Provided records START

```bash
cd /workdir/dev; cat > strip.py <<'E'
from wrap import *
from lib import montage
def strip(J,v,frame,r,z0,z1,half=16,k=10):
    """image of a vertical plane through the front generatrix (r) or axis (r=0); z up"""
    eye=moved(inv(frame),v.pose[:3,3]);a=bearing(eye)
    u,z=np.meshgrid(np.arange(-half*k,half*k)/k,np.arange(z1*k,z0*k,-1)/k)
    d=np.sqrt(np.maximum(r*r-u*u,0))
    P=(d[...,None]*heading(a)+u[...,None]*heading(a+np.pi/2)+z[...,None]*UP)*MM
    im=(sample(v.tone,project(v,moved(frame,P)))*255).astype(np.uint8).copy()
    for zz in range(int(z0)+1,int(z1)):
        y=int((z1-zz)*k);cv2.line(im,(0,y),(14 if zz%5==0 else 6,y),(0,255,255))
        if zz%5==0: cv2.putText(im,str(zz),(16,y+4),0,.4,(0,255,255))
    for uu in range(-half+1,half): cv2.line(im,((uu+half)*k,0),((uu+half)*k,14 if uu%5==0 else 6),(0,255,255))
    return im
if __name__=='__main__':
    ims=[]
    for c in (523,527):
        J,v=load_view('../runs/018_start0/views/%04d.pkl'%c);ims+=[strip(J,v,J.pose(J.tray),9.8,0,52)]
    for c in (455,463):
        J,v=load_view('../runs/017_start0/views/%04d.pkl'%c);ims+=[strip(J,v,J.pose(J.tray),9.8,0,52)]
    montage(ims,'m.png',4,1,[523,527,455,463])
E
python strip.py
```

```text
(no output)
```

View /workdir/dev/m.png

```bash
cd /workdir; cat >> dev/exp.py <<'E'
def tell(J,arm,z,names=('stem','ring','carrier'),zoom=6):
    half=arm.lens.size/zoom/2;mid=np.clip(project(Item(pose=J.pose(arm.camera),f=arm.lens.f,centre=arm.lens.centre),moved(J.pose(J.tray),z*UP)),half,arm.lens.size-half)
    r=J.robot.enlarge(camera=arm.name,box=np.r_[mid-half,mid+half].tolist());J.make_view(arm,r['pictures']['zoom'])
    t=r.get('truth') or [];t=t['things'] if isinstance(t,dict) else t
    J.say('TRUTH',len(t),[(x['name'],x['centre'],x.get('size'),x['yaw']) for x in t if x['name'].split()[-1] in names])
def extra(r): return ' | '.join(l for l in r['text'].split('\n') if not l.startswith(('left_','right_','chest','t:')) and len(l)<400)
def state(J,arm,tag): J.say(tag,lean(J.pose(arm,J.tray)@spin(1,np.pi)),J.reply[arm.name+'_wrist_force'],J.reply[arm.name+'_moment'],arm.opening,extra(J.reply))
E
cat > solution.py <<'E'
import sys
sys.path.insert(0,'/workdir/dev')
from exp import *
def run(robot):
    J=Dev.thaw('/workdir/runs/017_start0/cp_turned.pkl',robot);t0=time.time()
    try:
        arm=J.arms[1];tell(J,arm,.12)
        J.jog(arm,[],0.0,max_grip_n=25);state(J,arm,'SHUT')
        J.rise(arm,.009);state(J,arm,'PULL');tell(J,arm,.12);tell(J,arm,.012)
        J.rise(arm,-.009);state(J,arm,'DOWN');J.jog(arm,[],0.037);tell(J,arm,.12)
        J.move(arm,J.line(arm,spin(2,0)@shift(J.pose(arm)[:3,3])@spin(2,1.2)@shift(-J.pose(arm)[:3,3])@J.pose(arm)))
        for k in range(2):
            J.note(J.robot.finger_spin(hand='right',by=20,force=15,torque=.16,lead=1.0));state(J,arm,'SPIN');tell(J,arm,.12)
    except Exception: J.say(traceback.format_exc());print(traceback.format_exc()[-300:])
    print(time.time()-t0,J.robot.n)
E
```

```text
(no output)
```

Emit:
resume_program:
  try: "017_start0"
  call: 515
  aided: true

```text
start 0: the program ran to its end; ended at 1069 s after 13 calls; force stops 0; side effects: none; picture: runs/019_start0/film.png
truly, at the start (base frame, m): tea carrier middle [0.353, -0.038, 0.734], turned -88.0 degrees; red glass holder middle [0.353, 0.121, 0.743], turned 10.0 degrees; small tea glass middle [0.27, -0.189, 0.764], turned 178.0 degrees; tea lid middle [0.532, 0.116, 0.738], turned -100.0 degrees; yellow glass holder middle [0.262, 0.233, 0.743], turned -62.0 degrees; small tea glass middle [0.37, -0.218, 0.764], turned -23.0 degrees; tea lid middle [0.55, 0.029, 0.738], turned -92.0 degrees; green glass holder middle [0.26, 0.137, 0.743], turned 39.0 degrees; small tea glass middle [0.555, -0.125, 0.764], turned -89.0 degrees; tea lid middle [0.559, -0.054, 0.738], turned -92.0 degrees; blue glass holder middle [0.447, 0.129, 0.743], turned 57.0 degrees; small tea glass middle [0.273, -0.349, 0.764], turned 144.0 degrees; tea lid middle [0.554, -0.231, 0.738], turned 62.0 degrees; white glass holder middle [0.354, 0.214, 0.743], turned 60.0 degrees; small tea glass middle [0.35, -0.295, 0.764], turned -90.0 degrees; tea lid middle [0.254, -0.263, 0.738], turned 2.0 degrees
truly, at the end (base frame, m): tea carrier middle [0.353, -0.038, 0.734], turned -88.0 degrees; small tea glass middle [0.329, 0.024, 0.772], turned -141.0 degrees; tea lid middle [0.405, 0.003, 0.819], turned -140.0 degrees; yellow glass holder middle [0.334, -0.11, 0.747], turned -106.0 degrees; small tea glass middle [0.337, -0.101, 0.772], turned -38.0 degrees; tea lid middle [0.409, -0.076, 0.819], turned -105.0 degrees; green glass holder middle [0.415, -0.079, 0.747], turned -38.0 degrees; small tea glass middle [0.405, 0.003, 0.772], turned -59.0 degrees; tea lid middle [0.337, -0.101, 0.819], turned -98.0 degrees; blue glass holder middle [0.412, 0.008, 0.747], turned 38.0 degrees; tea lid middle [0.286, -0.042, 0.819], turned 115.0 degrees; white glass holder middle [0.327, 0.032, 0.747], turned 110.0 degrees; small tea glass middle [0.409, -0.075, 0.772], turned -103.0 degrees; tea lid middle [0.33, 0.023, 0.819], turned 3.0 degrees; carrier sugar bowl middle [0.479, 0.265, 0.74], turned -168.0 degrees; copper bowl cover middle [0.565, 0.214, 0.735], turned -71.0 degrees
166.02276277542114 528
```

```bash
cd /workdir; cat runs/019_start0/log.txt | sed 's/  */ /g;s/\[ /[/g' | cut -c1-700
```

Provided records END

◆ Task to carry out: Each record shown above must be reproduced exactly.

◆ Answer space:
```bash
cd /workdir/dev; cat > strip.py <<'E'
from wrap import *
from lib import montage
def strip(J,v,frame,r,z0,z1,half=16,k=10):
    """image of a vertical plane through the front generatrix (r) or axis (r=0); z up"""
    eye=moved(inv(frame),v.pose[:3,3]);a=bearing(eye)
    u,z=np.meshgrid(np.arange(-half*k,half*k)/k,np.arange(z1*k,z0*k,-1)/k)
    d=np.sqrt(np.maximum(r*r-u*u,0))
    P=(d[...,None]*heading(a)+u[...,None]*heading(a+np.pi/2)+z[...,None]*UP)*MM
    im=(sample(v.tone,project(v,moved(frame,P)))*255).astype(np.uint8).copy()
    for zz in range(int(z0)+1,int(z1)):
        y=int((z1-zz)*k);cv2.line(im,(0,y),(14 if zz%5==0 else 6,y),(0,255,255))
        if zz%5==0: cv2.putText(im,str(zz),(16,y+4),0,.4,(0,255,255))
    for uu in range(-half+1,half): cv2.line(im,((uu+half)*k,0),((uu+half)*k,14 if uu%5==0 else 6),(0,255,255))
    return im
if __name__=='__main__':
    ims=[]
    for c in (523,527):
        J,v=load_view('../runs/018_start0/views/%04d.pkl'%c);ims+=[strip(J,v,J.pose(J.tray),9.8,0,52)]
    for c in (455,463):
        J,v=load_view('../runs/017_start0/views/%04d.pkl'%c);ims+=[strip(J,v,J.pose(J.tray),9.8,0,52)]
    montage(ims,'m.png',4,1,[523,527,455,463])
E
python strip.py
```

```text
(no output)
```

View /workdir/dev/m.png

```bash
cd /workdir; cat >> dev/exp.py <<'E'
def tell(J,arm,z,names=('stem','ring','carrier'),zoom=6):
    half=arm.lens.size/zoom/2;mid=np.clip(project(Item(pose=J.pose(arm.camera),f=arm.lens.f,centre=arm.lens.centre),moved(J.pose(J.tray),z*UP)),half,arm.lens.size-half)
    r=J.robot.enlarge(camera=arm.name,box=np.r_[mid-half,mid+half].tolist());J.make_view(arm,r['pictures']['zoom'])
    t=r.get('truth') or [];t=t['things'] if isinstance(t,dict) else t
    J.say('TRUTH',len(t),[(x['name'],x['centre'],x.get('size'),x['yaw']) for x in t if x['name'].split()[-1] in names])
def extra(r): return ' | '.join(l for l in r['text'].split('\n') if not l.startswith(('left_','right_','chest','t:')) and len(l)<400)
def state(J,arm,tag): J.say(tag,lean(J.pose(arm,J.tray)@spin(1,np.pi)),J.reply[arm.name+'_wrist_force'],J.reply[arm.name+'_moment'],arm.opening,extra(J.reply))
E
cat > solution.py <<'E'
import sys
sys.path.insert(0,'/workdir/dev')
from exp import *
def run(robot):
    J=Dev.thaw('/workdir/runs/017_start0/cp_turned.pkl',robot);t0=time.time()
    try:
        arm=J.arms[1];tell(J,arm,.12)
        J.jog(arm,[],0.0,max_grip_n=25);state(J,arm,'SHUT')
        J.rise(arm,.009);state(J,arm,'PULL');tell(J,arm,.12);tell(J,arm,.012)
        J.rise(arm,-.009);state(J,arm,'DOWN');J.jog(arm,[],0.037);tell(J,arm,.12)
        J.move(arm,J.line(arm,spin(2,0)@shift(J.pose(arm)[:3,3])@spin(2,1.2)@shift(-J.pose(arm)[:3,3])@J.pose(arm)))
        for k in range(2):
            J.note(J.robot.finger_spin(hand='right',by=20,force=15,torque=.16,lead=1.0));state(J,arm,'SPIN');tell(J,arm,.12)
    except Exception: J.say(traceback.format_exc());print(traceback.format_exc()[-300:])
    print(time.time()-t0,J.robot.n)
E
```

```text
(no output)
```

Emit:
resume_program:
  try: "017_start0"
  call: 515
  aided: true

```text
start 0: the program ran to its end; ended at 1069 s after 13 calls; force stops 0; side effects: none; picture: runs/019_start0/film.png
truly, at the start (base frame, m): tea carrier middle [0.353, -0.038, 0.734], turned -88.0 degrees; red glass holder middle [0.353, 0.121, 0.743], turned 10.0 degrees; small tea glass middle [0.27, -0.189, 0.764], turned 178.0 degrees; tea lid middle [0.532, 0.116, 0.738], turned -100.0 degrees; yellow glass holder middle [0.262, 0.233, 0.743], turned -62.0 degrees; small tea glass middle [0.37, -0.218, 0.764], turned -23.0 degrees; tea lid middle [0.55, 0.029, 0.738], turned -92.0 degrees; green glass holder middle [0.26, 0.137, 0.743], turned 39.0 degrees; small tea glass middle [0.555, -0.125, 0.764], turned -89.0 degrees; tea lid middle [0.559, -0.054, 0.738], turned -92.0 degrees; blue glass holder middle [0.447, 0.129, 0.743], turned 57.0 degrees; small tea glass middle [0.273, -0.349, 0.764], turned 144.0 degrees; tea lid middle [0.554, -0.231, 0.738], turned 62.0 degrees; white glass holder middle [0.354, 0.214, 0.743], turned 60.0 degrees; small tea glass middle [0.35, -0.295, 0.764], turned -90.0 degrees; tea lid middle [0.254, -0.263, 0.738], turned 2.0 degrees
truly, at the end (base frame, m): tea carrier middle [0.353, -0.038, 0.734], turned -88.0 degrees; small tea glass middle [0.329, 0.024, 0.772], turned -141.0 degrees; tea lid middle [0.405, 0.003, 0.819], turned -140.0 degrees; yellow glass holder middle [0.334, -0.11, 0.747], turned -106.0 degrees; small tea glass middle [0.337, -0.101, 0.772], turned -38.0 degrees; tea lid middle [0.409, -0.076, 0.819], turned -105.0 degrees; green glass holder middle [0.415, -0.079, 0.747], turned -38.0 degrees; small tea glass middle [0.405, 0.003, 0.772], turned -59.0 degrees; tea lid middle [0.337, -0.101, 0.819], turned -98.0 degrees; blue glass holder middle [0.412, 0.008, 0.747], turned 38.0 degrees; tea lid middle [0.286, -0.042, 0.819], turned 115.0 degrees; white glass holder middle [0.327, 0.032, 0.747], turned 110.0 degrees; small tea glass middle [0.409, -0.075, 0.772], turned -103.0 degrees; tea lid middle [0.33, 0.023, 0.819], turned 3.0 degrees; carrier sugar bowl middle [0.479, 0.265, 0.74], turned -168.0 degrees; copper bowl cover middle [0.565, 0.214, 0.735], turned -71.0 degrees
166.02276277542114 528
```

```bash
cd /workdir; cat runs/019_start0/log.txt | sed 's/  */ /g;s/\[ /[/g' | cut -c1-700
```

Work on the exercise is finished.